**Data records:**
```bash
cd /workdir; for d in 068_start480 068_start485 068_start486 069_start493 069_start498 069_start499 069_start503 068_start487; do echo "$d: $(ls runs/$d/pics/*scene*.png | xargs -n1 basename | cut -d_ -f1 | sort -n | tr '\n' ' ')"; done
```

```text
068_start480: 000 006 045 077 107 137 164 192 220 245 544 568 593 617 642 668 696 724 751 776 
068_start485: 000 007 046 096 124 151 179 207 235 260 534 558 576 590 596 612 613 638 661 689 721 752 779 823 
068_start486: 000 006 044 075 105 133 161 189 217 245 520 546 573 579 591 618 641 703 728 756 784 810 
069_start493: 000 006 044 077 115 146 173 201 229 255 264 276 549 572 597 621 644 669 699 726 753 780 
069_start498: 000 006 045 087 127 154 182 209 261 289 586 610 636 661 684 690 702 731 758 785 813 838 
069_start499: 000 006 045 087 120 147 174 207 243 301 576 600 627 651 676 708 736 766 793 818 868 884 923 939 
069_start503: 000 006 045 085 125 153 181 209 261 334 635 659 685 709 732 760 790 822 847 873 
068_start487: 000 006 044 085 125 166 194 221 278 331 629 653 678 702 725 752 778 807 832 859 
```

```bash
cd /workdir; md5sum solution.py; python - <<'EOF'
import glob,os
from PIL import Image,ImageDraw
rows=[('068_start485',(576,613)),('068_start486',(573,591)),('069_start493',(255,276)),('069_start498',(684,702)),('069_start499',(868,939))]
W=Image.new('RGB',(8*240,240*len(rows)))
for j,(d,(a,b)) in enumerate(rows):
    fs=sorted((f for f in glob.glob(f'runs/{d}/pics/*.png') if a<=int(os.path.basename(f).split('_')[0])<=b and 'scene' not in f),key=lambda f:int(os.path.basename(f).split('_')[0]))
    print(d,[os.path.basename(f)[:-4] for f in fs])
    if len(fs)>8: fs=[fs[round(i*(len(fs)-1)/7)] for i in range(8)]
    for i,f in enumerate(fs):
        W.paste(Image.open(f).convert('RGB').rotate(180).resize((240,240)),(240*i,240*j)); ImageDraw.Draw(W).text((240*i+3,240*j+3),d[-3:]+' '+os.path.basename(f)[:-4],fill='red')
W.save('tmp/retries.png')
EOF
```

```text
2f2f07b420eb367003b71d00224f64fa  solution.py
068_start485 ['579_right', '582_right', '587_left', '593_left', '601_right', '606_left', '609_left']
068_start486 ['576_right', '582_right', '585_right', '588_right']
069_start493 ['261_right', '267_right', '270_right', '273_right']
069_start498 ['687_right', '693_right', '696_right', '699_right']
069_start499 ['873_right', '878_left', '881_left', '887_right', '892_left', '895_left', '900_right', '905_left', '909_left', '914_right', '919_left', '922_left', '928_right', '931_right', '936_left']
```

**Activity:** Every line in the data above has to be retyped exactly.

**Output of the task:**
```bash
cd /workdir; for d in 068_start480 068_start485 068_start486 069_start493 069_start498 069_start499 069_start503 068_start487; do echo "$d: $(ls runs/$d/pics/*scene*.png | xargs -n1 basename | cut -d_ -f1 | sort -n | tr '\n' ' ')"; done
```

```text
068_start480: 000 006 045 077 107 137 164 192 220 245 544 568 593 617 642 668 696 724 751 776 
068_start485: 000 007 046 096 124 151 179 207 235 260 534 558 576 590 596 612 613 638 661 689 721 752 779 823 
068_start486: 000 006 044 075 105 133 161 189 217 245 520 546 573 579 591 618 641 703 728 756 784 810 
069_start493: 000 006 044 077 115 146 173 201 229 255 264 276 549 572 597 621 644 669 699 726 753 780 
069_start498: 000 006 045 087 127 154 182 209 261 289 586 610 636 661 684 690 702 731 758 785 813 838 
069_start499: 000 006 045 087 120 147 174 207 243 301 576 600 627 651 676 708 736 766 793 818 868 884 923 939 
069_start503: 000 006 045 085 125 153 181 209 261 334 635 659 685 709 732 760 790 822 847 873 
068_start487: 000 006 044 085 125 166 194 221 278 331 629 653 678 702 725 752 778 807 832 859 
```

```bash
cd /workdir; md5sum solution.py; python - <<'EOF'
import glob,os
from PIL import Image,ImageDraw
rows=[('068_start485',(576,613)),('068_start486',(573,591)),('069_start493',(255,276)),('069_start498',(684,702)),('069_start499',(868,939))]
W=Image.new('RGB',(8*240,240*len(rows)))
for j,(d,(a,b)) in enumerate(rows):
    fs=sorted((f for f in glob.glob(f'runs/{d}/pics/*.png') if a<=int(os.path.basename(f).split('_')[0])<=b and 'scene' not in f),key=lambda f:int(os.path.basename(f).split('_')[0]))
    print(d,[os.path.basename(f)[:-4] for f in fs])
    if len(fs)>8: fs=[fs[round(i*(len(fs)-1)/7)] for i in range(8)]
    for i,f in enumerate(fs):
        W.paste(Image.open(f).convert('RGB').rotate(180).resize((240,240)),(240*i,240*j)); ImageDraw.Draw(W).text((240*i+3,240*j+3),d[-3:]+' '+os.path.basename(f)[:-4],fill='red')
W.save('tmp/retries.png')
EOF
```

```text
2f2f07b420eb367003b71d00224f64fa  solution.py
068_start485 ['579_right', '582_right', '587_left', '593_left', '601_right', '606_left', '609_left']
068_start486 ['576_right', '582_right', '585_right', '588_right']
069_start493 ['261_right', '267_right', '270_right', '273_right']
069_start498 ['687_right', '693_right', '696_right', '699_right']
069_start499 ['873_right', '878_left', '881_left', '887_right', '892_left', '895_left', '900_right', '905_left', '909_left', '914_right', '919_left', '922_left', '928_right', '931_right', '936_left']
```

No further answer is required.